🌟 Exclusive 2024 Prime Day Deals! 🌟

Unlock unbeatable offers today. Shop here: https://amzn.to/4cEkqYs 🎁

BREAKING: FDA to ban trans-fats

Why is the title 'libs want.' Do they run the FDA?

No, but they're smarter than rw's.

I am helpless to disagree with that statement. Libs ARE smarter than conservatives. They have figured out how to simply refuse to do anything other than be a perpetual leisure with the conservatives working and paying taxes in megabucks to support them. It is like my house cat. I KNOW my cat is smarter than me. Evidence of that is who feeds whom.
 
Look, the Dictator and his fat Wife say it's bad for you. Therefore it's gone. And it's only the beginning. Big Brother will set your Diet, and you'll like it. That's that. Hallelujah Obamacare!!!
 
You sure do lead a rich fantasy life.

You're too kind, but nah. Rich fantasy would be seeing sudden comic book conspiracy in the FDA because it's doing the same job it and its ancestors been doing since 1848. I don't even know how to approach that level. :(
Yes, we've already established that you see nothing wrong with the government running your life.

And again, that is the real issue isn't it?
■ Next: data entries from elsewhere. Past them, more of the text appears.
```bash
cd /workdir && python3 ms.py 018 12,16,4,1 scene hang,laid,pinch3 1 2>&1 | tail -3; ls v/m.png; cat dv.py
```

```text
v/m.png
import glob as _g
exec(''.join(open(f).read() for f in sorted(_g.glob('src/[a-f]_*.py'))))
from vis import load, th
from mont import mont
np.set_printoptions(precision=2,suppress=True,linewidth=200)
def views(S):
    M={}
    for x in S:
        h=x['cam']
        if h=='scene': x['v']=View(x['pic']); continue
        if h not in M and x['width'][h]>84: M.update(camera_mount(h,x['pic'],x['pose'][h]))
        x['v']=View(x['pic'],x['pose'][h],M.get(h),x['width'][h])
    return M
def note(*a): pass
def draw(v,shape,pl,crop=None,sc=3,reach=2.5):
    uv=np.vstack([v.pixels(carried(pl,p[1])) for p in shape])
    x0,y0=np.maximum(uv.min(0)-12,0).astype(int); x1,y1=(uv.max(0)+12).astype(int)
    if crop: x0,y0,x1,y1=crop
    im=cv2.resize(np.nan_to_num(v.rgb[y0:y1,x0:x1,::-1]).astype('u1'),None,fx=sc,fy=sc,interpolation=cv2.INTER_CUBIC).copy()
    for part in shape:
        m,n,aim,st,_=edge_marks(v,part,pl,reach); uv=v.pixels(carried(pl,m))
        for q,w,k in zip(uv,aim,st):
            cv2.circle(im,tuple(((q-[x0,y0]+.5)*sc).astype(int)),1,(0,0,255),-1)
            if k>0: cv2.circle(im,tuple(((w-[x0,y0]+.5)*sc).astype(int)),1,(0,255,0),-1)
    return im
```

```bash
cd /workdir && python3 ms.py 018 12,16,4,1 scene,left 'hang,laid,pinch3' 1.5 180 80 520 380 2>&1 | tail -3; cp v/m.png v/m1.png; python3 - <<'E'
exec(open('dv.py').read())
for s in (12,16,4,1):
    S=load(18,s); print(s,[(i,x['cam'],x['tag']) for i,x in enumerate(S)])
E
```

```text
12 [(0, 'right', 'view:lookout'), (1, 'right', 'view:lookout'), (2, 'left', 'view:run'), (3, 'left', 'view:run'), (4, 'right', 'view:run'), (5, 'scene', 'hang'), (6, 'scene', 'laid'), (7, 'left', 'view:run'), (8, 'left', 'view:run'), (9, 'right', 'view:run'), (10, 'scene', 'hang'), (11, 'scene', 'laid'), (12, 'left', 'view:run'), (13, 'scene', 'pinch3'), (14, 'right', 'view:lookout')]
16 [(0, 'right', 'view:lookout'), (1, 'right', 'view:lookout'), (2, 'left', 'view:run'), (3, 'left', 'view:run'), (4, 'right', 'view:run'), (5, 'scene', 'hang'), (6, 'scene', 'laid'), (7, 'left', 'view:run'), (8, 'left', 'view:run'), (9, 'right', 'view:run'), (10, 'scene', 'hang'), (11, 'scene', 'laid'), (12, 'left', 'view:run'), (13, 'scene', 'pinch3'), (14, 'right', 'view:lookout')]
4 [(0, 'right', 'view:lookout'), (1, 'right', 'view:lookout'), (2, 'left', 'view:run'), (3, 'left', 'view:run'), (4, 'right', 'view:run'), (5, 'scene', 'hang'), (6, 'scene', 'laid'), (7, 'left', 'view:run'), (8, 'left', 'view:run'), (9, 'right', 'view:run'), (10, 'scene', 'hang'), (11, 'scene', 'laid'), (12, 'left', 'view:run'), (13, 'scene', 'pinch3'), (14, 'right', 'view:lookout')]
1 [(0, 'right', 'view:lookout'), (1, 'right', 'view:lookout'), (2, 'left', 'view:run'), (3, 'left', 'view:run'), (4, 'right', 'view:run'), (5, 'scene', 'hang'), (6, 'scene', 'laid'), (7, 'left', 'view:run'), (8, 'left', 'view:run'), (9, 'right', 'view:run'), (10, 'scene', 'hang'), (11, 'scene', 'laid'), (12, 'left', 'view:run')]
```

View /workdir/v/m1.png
It isn't really the trans fat issue that is at the heart of this as not a single one of us care whether we can have trans fat or not since not one of us would intentionally CHOOSE trans fat in our diet. But as long as there is labeling of food products--and that is a good thing--we can easily avoid everything other than that occurring naturally in our food.

But the statists/leftists/progressives/liberals love government and look to it as their nanny, protector, benefactor, and all that is good. It must be totally liberal, of course--government is EVIL if conservatives control Congress or the White House--but as long as we have a Marxist progressive at the helm, government can do no wrong. Thus, our leftist friends here passionately defend banning trans fat (or anything else the government wants to do) regarding our food.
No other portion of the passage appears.